I’ve been challenged to look at joy in my life, and here is what I can say….for those of you reading who don’t know me well, in 2008 my dear friend gave her life trying to save another camper, and both died tragically over a large waterfall…a few months later, my grandma passed away after a 5 year fight against cancer…a few months after that, my dad had triple by-pass surgery following a motorcycle accident…and a few months after that, my mom was diagnosed with Leukemia…leading to this March, when she met Jesus at home in heaven. That’s part of my backstory…I’m not telling you this so that you pity me, or on the flip say…she has no idea what kind of pain I’ve been through, I just want you to know that I can to some extent say with assurance that I can empathize with pain…and we can be connected through that. These trials are not the things that make me unique, nor does it for anyone else….but it is the way we respond to these situations that really define who we are, and what we are made of. ….so back to Joy….
“Hear, O LORD, and be merciful to me; O LORD, be my help. You turned my wailing into dancing; you removed my sackcloth and clothed me with joy, that my heart may sing to you and not be silent. O LORD my God, I will give you thanks forever.” (Psalm 30:10-12)
“Restore to me the joy of your salvation and grant me a willing spirit, to sustain me.” (Psalm 51:12)

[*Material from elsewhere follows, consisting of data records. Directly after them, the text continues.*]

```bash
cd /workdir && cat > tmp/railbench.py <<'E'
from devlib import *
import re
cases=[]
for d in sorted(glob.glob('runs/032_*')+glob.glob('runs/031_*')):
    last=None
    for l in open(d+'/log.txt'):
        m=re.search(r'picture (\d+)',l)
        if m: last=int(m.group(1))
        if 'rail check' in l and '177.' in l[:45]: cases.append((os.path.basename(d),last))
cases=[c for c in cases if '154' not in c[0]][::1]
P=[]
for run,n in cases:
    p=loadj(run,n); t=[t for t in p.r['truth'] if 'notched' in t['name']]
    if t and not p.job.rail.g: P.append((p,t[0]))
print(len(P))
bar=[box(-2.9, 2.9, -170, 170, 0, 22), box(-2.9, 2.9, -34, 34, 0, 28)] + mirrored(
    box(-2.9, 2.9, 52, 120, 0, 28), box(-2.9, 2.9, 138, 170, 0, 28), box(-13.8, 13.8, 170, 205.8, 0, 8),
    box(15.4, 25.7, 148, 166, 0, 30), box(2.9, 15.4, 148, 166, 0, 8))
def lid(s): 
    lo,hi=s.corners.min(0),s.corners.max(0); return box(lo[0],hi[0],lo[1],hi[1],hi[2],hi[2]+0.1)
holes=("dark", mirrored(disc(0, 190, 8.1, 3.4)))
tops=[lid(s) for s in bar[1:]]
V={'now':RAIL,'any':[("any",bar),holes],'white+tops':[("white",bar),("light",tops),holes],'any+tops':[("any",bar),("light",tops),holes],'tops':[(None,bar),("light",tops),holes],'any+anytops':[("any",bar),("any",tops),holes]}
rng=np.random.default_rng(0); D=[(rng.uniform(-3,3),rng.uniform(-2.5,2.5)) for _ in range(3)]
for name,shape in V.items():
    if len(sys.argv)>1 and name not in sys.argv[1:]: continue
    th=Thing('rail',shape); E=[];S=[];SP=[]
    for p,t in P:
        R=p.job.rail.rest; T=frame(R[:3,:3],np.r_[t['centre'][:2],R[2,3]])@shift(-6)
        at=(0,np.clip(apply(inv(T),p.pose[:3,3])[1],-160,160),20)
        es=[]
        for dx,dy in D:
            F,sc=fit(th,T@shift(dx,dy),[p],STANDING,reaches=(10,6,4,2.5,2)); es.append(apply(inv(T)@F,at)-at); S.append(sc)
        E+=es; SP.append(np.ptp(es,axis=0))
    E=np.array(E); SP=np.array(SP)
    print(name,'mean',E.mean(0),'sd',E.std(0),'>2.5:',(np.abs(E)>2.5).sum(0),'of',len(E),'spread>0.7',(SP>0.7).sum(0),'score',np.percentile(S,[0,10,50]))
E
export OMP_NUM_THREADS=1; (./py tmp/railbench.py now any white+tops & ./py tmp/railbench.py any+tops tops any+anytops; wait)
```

Joy to me, is the confidence I have in knowing that God, the eternal and all knowing, all powerful God will sustain me throughout whatever trials must be faced on this earth. Having this trust in his unfailing mercy, brings me joy….understanding that though times can be tough, He is still faithful, He is still strong, He will sustain me and hold me up when I feel like falling. This joy is freedom in Christ, knowing that when I cannot make it, He will continue the work that he began in me. It is not something that I can do, or stir up, or make grow inside of me….it is something that God reminds me of at the right moment of need…He reminds me that I am not alone, and that there is hope for a future in Him and in that hope I can find joy because my present moment is not the end…it’s not final and God will be with me in every situation, at every moment….forever.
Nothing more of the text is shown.